Chris Kavan's Movie Review of Cannibal Holocaust

Rating of
2.5/4

Cannibal Holocaust

Hard to Stomach, Harder to Judge
Chris Kavan - wrote on 10/06/08

This is one of the classic underground cult films that for a long time could only be seen under certain (perhaps illegal) circumstances. Banned or heavily edited, Cannibal Holocaust is one of the movies that is whispered about in dark basements or chatrooms - one of those "I can't believe they would do this" kind of thing.

With high hopes of being shocked and awed by the spectacal of such depravity and immorallity, I found a copy just sitting at Best Buy. I felt like hiding it under my coat - like you would with an adult film - but I felt better when the guy who rang up my purchase exclaimed he had been looking for the same movie. What are the odds of that?

Anyway, the film itself can be considered offensive - especially due to the several graphic animal killings. The turtle mutilation scene is actually the hardest to watch just because it is a real live turtle that is being systematically butchered for no real purpose other than to show the butchering. Other animals, including a monkey, snake and pig are also killed: some serve to move the plot, others are just there to shock.

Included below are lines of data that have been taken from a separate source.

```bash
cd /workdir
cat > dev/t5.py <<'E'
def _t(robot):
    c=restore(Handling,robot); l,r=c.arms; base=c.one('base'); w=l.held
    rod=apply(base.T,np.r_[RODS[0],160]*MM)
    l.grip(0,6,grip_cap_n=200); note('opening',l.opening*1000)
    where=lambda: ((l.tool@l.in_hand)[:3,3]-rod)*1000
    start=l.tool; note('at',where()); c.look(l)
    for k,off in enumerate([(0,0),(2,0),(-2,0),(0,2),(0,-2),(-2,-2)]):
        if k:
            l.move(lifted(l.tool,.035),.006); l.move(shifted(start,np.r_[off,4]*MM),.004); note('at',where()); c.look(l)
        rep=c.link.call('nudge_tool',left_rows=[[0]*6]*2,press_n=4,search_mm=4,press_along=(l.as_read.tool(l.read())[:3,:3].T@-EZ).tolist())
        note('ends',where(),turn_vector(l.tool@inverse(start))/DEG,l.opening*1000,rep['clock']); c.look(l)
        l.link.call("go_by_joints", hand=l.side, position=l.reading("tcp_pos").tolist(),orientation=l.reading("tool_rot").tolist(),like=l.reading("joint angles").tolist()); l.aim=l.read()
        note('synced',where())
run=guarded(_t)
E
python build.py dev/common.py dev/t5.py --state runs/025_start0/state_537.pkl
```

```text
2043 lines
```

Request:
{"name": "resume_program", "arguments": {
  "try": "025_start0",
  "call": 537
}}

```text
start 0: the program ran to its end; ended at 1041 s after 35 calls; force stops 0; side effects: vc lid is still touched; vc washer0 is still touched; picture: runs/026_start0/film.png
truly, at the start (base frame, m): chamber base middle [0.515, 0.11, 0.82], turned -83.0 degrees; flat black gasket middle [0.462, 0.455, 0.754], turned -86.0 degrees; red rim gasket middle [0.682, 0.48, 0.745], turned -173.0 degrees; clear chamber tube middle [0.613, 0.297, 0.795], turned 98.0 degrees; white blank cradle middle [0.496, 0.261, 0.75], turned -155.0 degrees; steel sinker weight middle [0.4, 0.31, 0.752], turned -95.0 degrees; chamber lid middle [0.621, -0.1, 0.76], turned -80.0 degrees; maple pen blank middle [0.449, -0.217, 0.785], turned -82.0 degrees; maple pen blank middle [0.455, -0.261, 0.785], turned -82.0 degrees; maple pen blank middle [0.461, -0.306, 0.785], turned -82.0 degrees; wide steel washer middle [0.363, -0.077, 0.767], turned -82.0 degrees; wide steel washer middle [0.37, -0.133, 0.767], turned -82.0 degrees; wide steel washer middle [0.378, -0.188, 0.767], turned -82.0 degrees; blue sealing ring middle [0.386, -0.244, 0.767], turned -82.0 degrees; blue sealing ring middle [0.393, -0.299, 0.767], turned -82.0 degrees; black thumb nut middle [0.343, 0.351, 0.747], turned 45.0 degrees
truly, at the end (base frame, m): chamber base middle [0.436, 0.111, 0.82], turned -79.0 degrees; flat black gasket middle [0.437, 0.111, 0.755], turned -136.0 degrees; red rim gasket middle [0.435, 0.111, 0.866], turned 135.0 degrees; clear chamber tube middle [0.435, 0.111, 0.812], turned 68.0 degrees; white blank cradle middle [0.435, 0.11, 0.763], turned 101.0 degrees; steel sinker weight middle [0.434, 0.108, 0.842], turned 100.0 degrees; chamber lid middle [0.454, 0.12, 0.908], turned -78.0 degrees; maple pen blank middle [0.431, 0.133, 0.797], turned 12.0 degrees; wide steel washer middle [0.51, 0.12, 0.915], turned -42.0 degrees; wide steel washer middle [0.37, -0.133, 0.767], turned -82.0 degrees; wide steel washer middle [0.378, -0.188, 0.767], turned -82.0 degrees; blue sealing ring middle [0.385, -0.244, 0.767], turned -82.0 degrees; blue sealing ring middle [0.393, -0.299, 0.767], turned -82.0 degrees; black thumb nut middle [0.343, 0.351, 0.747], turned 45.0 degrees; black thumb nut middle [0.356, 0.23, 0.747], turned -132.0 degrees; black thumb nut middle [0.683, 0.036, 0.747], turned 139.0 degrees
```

Animal savagry aside, Cannibal Holocaust shows plenty of twisted scenes involving humans. If any of the following makes your stomach turn, don't watch this: castration, impaling, decapitation, disembowelment, amputation, aborted fetuses, rape, mutilation, torture - you get the picture, though seeing it on the screen is way more disturbing. The final 20 or so minutes feels like the Blair Witch Project, if it took place in the Amazon and had a lot of full-frontal nudity and buckets of blood and guts. This is right up there with Audition as having the hardest ending to sit through.

I don't know if the director was being serious or tongue-in-cheek with his message that violence for violence sake is wrong. The documentarians are shown to be arrogant and uncaring - burning down a village to make their film "sensational" and then raping a tribe woman for their own pleasure - it's no wonder they get ripped limb from limb for their troubles. The whole point is that they are trying to stage violence where it's not present - and what better place to do it than between cannibalistic Amazon tribes?

It's easy to see that the director is at least truthful - watch any news program, local or national, and the top story (on most days) is probably going to be about a shooting, gang violence, a horrific accident, a police chase, suicide bombings, natural disaster, etc. As a country, I can't help feel that we feed off misery and suffering, and in that respect, Ruggero Deodato gets it right. I can't say I wholly approve how he goes about showing it (even the director himself is appologetic about the film), but unlike some grindhouse cult films, at least this has a message, even if it's buried under animal carcasses and stinking innards.